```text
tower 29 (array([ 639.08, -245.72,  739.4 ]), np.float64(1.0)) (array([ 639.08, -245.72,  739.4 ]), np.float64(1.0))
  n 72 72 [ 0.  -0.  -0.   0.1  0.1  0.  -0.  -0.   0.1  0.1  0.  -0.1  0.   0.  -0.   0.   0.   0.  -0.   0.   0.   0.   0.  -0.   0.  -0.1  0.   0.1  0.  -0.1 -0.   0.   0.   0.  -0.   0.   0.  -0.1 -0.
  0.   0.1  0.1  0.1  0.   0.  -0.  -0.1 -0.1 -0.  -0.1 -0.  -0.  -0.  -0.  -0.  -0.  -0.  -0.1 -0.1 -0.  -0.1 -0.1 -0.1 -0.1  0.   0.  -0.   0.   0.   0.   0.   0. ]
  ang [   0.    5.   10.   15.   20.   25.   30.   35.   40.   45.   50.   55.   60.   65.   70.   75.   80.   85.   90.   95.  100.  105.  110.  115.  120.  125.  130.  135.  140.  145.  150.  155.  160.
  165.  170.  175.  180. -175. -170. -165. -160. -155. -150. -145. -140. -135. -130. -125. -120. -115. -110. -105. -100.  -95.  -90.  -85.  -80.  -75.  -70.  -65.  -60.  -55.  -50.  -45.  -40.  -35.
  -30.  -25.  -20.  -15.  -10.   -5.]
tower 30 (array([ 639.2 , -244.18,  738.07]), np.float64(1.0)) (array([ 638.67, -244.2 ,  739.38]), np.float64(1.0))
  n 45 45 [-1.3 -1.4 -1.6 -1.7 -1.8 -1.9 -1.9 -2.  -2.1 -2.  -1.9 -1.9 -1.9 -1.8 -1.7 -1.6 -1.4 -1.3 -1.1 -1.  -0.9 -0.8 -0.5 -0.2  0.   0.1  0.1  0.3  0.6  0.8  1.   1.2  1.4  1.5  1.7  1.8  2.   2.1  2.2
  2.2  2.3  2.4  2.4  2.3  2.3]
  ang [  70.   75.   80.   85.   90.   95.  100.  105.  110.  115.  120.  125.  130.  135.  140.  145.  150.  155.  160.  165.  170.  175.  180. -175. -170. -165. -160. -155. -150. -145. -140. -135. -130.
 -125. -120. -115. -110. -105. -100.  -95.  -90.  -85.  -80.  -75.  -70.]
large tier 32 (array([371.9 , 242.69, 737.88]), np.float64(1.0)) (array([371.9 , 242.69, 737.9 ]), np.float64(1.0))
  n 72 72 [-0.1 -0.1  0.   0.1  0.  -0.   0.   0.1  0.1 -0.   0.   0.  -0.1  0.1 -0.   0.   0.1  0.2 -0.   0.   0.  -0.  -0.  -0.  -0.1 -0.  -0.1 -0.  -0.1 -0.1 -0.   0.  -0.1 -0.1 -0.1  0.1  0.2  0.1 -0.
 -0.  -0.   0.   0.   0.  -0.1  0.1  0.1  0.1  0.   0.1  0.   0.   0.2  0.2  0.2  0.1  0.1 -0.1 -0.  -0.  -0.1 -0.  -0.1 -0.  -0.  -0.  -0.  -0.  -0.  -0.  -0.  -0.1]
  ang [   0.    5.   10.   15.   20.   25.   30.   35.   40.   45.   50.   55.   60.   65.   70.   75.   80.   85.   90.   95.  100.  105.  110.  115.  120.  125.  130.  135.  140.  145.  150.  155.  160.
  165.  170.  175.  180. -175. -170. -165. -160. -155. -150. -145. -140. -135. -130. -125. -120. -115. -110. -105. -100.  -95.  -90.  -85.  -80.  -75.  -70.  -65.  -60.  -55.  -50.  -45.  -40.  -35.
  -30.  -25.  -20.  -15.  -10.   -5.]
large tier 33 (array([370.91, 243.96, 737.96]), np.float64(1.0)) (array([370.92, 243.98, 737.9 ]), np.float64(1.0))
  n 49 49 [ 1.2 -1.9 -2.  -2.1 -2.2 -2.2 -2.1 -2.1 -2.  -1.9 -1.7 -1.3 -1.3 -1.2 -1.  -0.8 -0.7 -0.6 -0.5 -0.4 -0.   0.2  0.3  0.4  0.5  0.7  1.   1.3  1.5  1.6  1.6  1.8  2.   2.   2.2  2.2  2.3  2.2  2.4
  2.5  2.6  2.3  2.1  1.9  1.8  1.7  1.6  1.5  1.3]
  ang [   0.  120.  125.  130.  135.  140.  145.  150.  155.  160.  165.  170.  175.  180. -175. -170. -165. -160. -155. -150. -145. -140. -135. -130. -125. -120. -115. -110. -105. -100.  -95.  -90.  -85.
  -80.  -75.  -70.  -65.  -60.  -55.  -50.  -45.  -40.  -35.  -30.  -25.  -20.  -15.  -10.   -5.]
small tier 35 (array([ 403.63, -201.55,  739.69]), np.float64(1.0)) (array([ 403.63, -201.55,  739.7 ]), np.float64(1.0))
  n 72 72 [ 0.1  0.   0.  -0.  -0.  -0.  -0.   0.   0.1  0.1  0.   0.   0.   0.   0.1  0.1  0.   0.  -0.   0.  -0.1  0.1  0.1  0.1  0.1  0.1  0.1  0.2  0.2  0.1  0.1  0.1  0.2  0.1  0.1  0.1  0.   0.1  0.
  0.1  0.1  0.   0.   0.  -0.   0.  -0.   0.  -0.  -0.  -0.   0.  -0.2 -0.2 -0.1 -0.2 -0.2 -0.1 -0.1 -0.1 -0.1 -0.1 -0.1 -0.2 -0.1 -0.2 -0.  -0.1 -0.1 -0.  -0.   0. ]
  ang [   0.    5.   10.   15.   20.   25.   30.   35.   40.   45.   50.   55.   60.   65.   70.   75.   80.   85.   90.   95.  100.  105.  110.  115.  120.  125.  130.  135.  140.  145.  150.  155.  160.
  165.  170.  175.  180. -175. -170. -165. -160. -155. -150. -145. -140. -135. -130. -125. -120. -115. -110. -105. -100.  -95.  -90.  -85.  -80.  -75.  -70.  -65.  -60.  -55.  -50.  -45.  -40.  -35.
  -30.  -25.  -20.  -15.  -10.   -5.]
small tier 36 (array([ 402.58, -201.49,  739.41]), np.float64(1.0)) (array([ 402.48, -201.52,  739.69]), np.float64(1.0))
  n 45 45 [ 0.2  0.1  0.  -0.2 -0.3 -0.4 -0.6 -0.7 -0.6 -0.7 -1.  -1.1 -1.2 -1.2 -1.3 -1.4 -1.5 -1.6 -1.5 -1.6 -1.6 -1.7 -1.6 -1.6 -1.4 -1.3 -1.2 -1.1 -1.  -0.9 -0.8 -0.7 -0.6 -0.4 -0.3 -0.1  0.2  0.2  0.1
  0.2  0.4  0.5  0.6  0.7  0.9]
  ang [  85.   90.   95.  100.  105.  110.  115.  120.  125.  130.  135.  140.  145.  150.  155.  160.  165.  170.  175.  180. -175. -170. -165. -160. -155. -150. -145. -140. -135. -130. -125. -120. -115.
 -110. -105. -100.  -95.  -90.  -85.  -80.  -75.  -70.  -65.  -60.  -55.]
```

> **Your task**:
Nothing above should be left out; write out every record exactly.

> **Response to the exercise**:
```text
tower 29 (array([ 639.08, -245.72,  739.4 ]), np.float64(1.0)) (array([ 639.08, -245.72,  739.4 ]), np.float64(1.0))
  n 72 72 [ 0.  -0.  -0.   0.1  0.1  0.  -0.  -0.   0.1  0.1  0.  -0.1  0.   0.  -0.   0.   0.   0.  -0.   0.   0.   0.   0.  -0.   0.  -0.1  0.   0.1  0.  -0.1 -0.   0.   0.   0.  -0.   0.   0.  -0.1 -0.
  0.   0.1  0.1  0.1  0.   0.  -0.  -0.1 -0.1 -0.  -0.1 -0.  -0.  -0.  -0.  -0.  -0.  -0.  -0.1 -0.1 -0.  -0.1 -0.1 -0.1 -0.1  0.   0.  -0.   0.   0.   0.   0.   0. ]
  ang [   0.    5.   10.   15.   20.   25.   30.   35.   40.   45.   50.   55.   60.   65.   70.   75.   80.   85.   90.   95.  100.  105.  110.  115.  120.  125.  130.  135.  140.  145.  150.  155.  160.
  165.  170.  175.  180. -175. -170. -165. -160. -155. -150. -145. -140. -135. -130. -125. -120. -115. -110. -105. -100.  -95.  -90.  -85.  -80.  -75.  -70.  -65.  -60.  -55.  -50.  -45.  -40.  -35.
  -30.  -25.  -20.  -15.  -10.   -5.]
tower 30 (array([ 639.2 , -244.18,  738.07]), np.float64(1.0)) (array([ 638.67, -244.2 ,  739.38]), np.float64(1.0))
  n 45 45 [-1.3 -1.4 -1.6 -1.7 -1.8 -1.9 -1.9 -2.  -2.1 -2.  -1.9 -1.9 -1.9 -1.8 -1.7 -1.6 -1.4 -1.3 -1.1 -1.  -0.9 -0.8 -0.5 -0.2  0.   0.1  0.1  0.3  0.6  0.8  1.   1.2  1.4  1.5  1.7  1.8  2.   2.1  2.2
  2.2  2.3  2.4  2.4  2.3  2.3]
  ang [  70.   75.   80.   85.   90.   95.  100.  105.  110.  115.  120.  125.  130.  135.  140.  145.  150.  155.  160.  165.  170.  175.  180. -175. -170. -165. -160. -155. -150. -145. -140. -135. -130.
 -125. -120. -115. -110. -105. -100.  -95.  -90.  -85.  -80.  -75.  -70.]
large tier 32 (array([371.9 , 242.69, 737.88]), np.float64(1.0)) (array([371.9 , 242.69, 737.9 ]), np.float64(1.0))
  n 72 72 [-0.1 -0.1  0.   0.1  0.  -0.   0.   0.1  0.1 -0.   0.   0.  -0.1  0.1 -0.   0.   0.1  0.2 -0.   0.   0.  -0.  -0.  -0.  -0.1 -0.  -0.1 -0.  -0.1 -0.1 -0.   0.  -0.1 -0.1 -0.1  0.1  0.2  0.1 -0.
 -0.  -0.   0.   0.   0.  -0.1  0.1  0.1  0.1  0.   0.1  0.   0.   0.2  0.2  0.2  0.1  0.1 -0.1 -0.  -0.  -0.1 -0.  -0.1 -0.  -0.  -0.  -0.  -0.  -0.  -0.  -0.  -0.1]
  ang [   0.    5.   10.   15.   20.   25.   30.   35.   40.   45.   50.   55.   60.   65.   70.   75.   80.   85.   90.   95.  100.  105.  110.  115.  120.  125.  130.  135.  140.  145.  150.  155.  160.
  165.  170.  175.  180. -175. -170. -165. -160. -155. -150. -145. -140. -135. -130. -125. -120. -115. -110. -105. -100.  -95.  -90.  -85.  -80.  -75.  -70.  -65.  -60.  -55.  -50.  -45.  -40.  -35.
  -30.  -25.  -20.  -15.  -10.   -5.]
large tier 33 (array([370.91, 243.96, 737.96]), np.float64(1.0)) (array([370.92, 243.98, 737.9 ]), np.float64(1.0))
  n 49 49 [ 1.2 -1.9 -2.  -2.1 -2.2 -2.2 -2.1 -2.1 -2.  -1.9 -1.7 -1.3 -1.3 -1.2 -1.  -0.8 -0.7 -0.6 -0.5 -0.4 -0.   0.2  0.3  0.4  0.5  0.7  1.   1.3  1.5  1.6  1.6  1.8  2.   2.   2.2  2.2  2.3  2.2  2.4
  2.5  2.6  2.3  2.1  1.9  1.8  1.7  1.6  1.5  1.3]
  ang [   0.  120.  125.  130.  135.  140.  145.  150.  155.  160.  165.  170.  175.  180. -175. -170. -165. -160. -155. -150. -145. -140. -135. -130. -125. -120. -115. -110. -105. -100.  -95.  -90.  -85.
  -80.  -75.  -70.  -65.  -60.  -55.  -50.  -45.  -40.  -35.  -30.  -25.  -20.  -15.  -10.   -5.]
small tier 35 (array([ 403.63, -201.55,  739.69]), np.float64(1.0)) (array([ 403.63, -201.55,  739.7 ]), np.float64(1.0))
  n 72 72 [ 0.1  0.   0.  -0.  -0.  -0.  -0.   0.   0.1  0.1  0.   0.   0.   0.   0.1  0.1  0.   0.  -0.   0.  -0.1  0.1  0.1  0.1  0.1  0.1  0.1  0.2  0.2  0.1  0.1  0.1  0.2  0.1  0.1  0.1  0.   0.1  0.
  0.1  0.1  0.   0.   0.  -0.   0.  -0.   0.  -0.  -0.  -0.   0.  -0.2 -0.2 -0.1 -0.2 -0.2 -0.1 -0.1 -0.1 -0.1 -0.1 -0.1 -0.2 -0.1 -0.2 -0.  -0.1 -0.1 -0.  -0.   0. ]
  ang [   0.    5.   10.   15.   20.   25.   30.   35.   40.   45.   50.   55.   60.   65.   70.   75.   80.   85.   90.   95.  100.  105.  110.  115.  120.  125.  130.  135.  140.  145.  150.  155.  160.
  165.  170.  175.  180. -175. -170. -165. -160. -155. -150. -145. -140. -135. -130. -125. -120. -115. -110. -105. -100.  -95.  -90.  -85.  -80.  -75.  -70.  -65.  -60.  -55.  -50.  -45.  -40.  -35.
  -30.  -25.  -20.  -15.  -10.   -5.]
small tier 36 (array([ 402.58, -201.49,  739.41]), np.float64(1.0)) (array([ 402.48, -201.52,  739.69]), np.float64(1.0))
  n 45 45 [ 0.2  0.1  0.  -0.2 -0.3 -0.4 -0.6 -0.7 -0.6 -0.7 -1.  -1.1 -1.2 -1.2 -1.3 -1.4 -1.5 -1.6 -1.5 -1.6 -1.6 -1.7 -1.6 -1.6 -1.4 -1.3 -1.2 -1.1 -1.  -0.9 -0.8 -0.7 -0.6 -0.4 -0.3 -0.1  0.2  0.2  0.1
  0.2  0.4  0.5  0.6  0.7  0.9]
  ang [  85.   90.   95.  100.  105.  110.  115.  120.  125.  130.  135.  140.  145.  150.  155.  160.  165.  170.  175.  180. -175. -170. -165. -160. -155. -150. -145. -140. -135. -130. -125. -120. -115.
 -110. -105. -100.  -95.  -90.  -85.  -80.  -75.  -70.  -65.  -60.  -55.]
```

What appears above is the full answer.